Learn about money: Ask kids to virtually shop for this week’s groceries. Start with feeding the family for the day. They can plan a menu, estimate the amount of food they need then go online to virtually shop. One word of caution: make sure the supermarket they link to does not have your credit card information stored.  Otherwise, you may be paying for food you never intended to buy.

Take a family census: Ask kids to develop a list of ten questions to ask all the members of the family — both near and far. Once they’ve collected data, they can plot graphs and create charts using these tools from the National Center for Education Statistics. Maybe 15% of the family likes chocolate ice cream, 25% say their favorite color is blue. You’ll all learn a lot about what’s similar and what’s different in your family.

Create a family history book: Ask the kids to Facetime with grandparents and interview them to get more information about the family (Check out the Project: The Book of Time for interviewing tips!). Download photos, scan documents, and put them into a book. Share it online or get it printed to distribute. Have a book launch virtual party and invite all the relatives to join in through Zoom or Google hangouts.

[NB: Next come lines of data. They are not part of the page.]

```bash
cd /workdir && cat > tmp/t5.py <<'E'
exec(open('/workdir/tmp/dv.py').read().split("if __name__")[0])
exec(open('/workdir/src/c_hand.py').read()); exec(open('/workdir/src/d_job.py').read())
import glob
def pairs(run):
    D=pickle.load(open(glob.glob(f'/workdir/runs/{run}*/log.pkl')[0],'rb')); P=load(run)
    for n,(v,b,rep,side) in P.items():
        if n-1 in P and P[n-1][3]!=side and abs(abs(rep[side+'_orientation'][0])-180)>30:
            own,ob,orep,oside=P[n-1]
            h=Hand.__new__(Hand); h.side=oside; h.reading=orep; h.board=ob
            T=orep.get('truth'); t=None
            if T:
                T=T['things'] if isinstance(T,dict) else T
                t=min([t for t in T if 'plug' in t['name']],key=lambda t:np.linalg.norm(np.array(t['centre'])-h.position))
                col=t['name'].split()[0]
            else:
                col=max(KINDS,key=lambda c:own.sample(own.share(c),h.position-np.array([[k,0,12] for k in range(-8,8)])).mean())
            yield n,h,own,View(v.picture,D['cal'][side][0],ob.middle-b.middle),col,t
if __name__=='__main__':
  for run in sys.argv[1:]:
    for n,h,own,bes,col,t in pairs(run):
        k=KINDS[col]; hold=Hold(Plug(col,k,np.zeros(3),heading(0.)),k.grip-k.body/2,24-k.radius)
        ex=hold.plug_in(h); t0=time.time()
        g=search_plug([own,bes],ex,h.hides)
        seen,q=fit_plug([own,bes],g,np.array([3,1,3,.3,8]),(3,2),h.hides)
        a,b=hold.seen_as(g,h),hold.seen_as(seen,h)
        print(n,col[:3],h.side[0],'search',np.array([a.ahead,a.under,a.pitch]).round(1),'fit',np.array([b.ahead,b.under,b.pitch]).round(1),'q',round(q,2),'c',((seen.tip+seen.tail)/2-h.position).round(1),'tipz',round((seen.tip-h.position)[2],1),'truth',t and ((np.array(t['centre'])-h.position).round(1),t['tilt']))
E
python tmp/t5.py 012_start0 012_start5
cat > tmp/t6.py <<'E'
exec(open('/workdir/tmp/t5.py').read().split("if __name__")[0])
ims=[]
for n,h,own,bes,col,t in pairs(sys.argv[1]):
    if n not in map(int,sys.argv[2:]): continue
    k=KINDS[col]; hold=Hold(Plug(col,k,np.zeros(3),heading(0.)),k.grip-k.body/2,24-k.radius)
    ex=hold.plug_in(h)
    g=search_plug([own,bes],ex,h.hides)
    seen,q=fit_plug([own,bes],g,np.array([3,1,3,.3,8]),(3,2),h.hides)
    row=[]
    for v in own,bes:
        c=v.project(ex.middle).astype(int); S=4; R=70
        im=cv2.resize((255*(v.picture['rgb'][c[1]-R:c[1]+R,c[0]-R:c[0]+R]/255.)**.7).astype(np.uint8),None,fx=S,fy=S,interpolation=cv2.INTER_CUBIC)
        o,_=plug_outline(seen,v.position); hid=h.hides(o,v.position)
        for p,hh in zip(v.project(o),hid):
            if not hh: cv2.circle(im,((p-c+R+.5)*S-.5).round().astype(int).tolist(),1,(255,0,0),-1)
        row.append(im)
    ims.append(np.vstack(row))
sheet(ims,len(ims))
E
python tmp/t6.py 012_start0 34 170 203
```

Photo by Karl Fredrickson on Unsplash
Outside Projects
  • Take a nature walk: Make it a scavenger hunt and look for early signs of the next season. 
  • Plant a garden: If you’re in the city, you can plant the garden in a window box. Kids can keep a garden journal to record planting, watering, and production. Side benefit: a nice salad to eat at dinner.
Post What You Learn.
  • Practice meteorology: How is the weather changing? How do meteorologists predict weather? Kids can track this week’s weather through an app or online and look for trends in temperature, cloud formations, and hours of sunshine. Ask them to make some predictions about tomorrow’s weather and then record the forecast on video. Post the video to Facebook and ask friends around the world to do the same. This is a great way to compare weather patterns based on location.
  • Create a Pinterest board: As kids practice curiosity and are finding new interests to explore, they can create a Pinterest board and share with others.